The views thus stated, I have entertained many years. After having revolved the subject in my mind for some time, I expressed my views on it in 1840 and 1841.... But since my more direct connection with the youth of the country at large, and having met with numbers of exemplary persons who prefer the Methodist Church to any other, but are excluded from it by the required condition of attending class-meeting, besides thousands of young people of Wesleyan parents and congregations, I have become more deeply than ever impressed with the importance of the question, to which I referred in remarksmade at the last and preceding Conferences. I had intended until within a short time to defer any decision on the step I now take until the next annual Conference, and until after bringing the question in the form of distinct propositions before the Conference; but, after the best consideration in my power, I have thought it advisable to resign my office in the Church at the present time—fearing the revival and results of unpleasantnesses from my bringing the question formally before the Conference, ... and from a deep conviction that I should no longer delay taking the most effectual means in my power to draw the attention of the ministry and members of the Wesleyan Church to this anomaly in her Disciplinary regulations, and secure, if possible, to tens of thousands of persons the rights and privileges of membership in that branch of the Church of Christ which they prefer—rights and privileges to which I am persuaded they are justly entitled upon both Scriptural and Wesleyan grounds.
I do not think it is honest or right for a man to hold the office of a minister in a Church, all whose essential regulations, as well as doctrines, he cannot justify and recommend. I say essential regulations; for there may be many regulations and practices in a Church of which a minister may not approve, and the existence of which he may deplore, but which would not prevent him from maintaining, as usual, his relations and course of labour. An enlightened Christian mind can and will, without any compromise of principle, allow a wide latitude in modes of proceeding, and in matters of opinion, taste, and prudence. But a regulation which determines who shall and who shall not be recognized as members of the Church of Christ, involves a vital question, the importance of which cannot be overrated, and which must be determined by Divine Revelation, and not by mere conventional rules.

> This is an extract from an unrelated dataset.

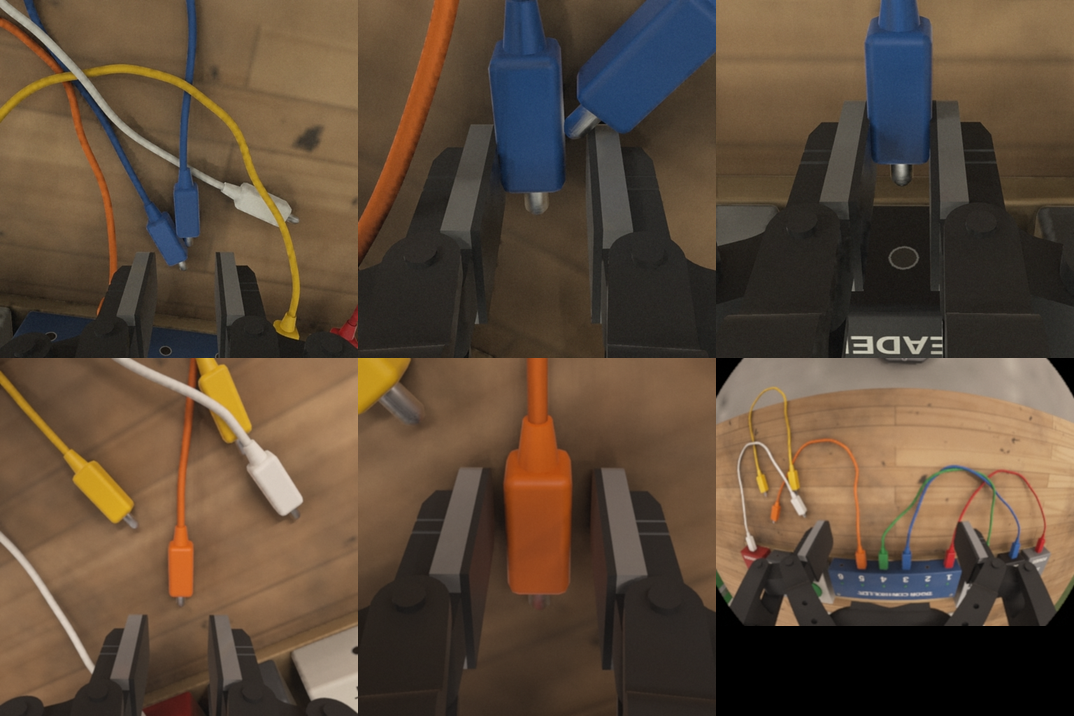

Now, while as an individual I may value and wish to attend, as far as possible, all prudential as well as instituted means of grace in our Church, I cannot as a teacher, by word or office, declare that all persons who will not attend class-meetings, in addition to observing all the ordinances of Christ, should be rejected and excluded from the Christian Church. I cannot say so—I cannot think so—I cannot believe it Scriptural or right, in respect to great numbers of estimable persons, and of the sons and daughters of our people, who believe Wesleyan doctrines, who respect and love the Wesleyan ministry, support Wesleyan institutions, are exemplary in their lives, and who wish to be members of the Wesleyan Church, but who, from education, or mental constitution, or other circumstances, cannot face much less enjoy, the developments and peculiarities of theclass-meeting. I have met and sympathized with many who have sought to reconcile their views and feelings to the personal speakings and communications of class-meetings, but who could not succeed; and not being allowed otherwise to enjoy the privileges of membership in the Wesleyan Church, were driven to seek admission into some other Christian communion.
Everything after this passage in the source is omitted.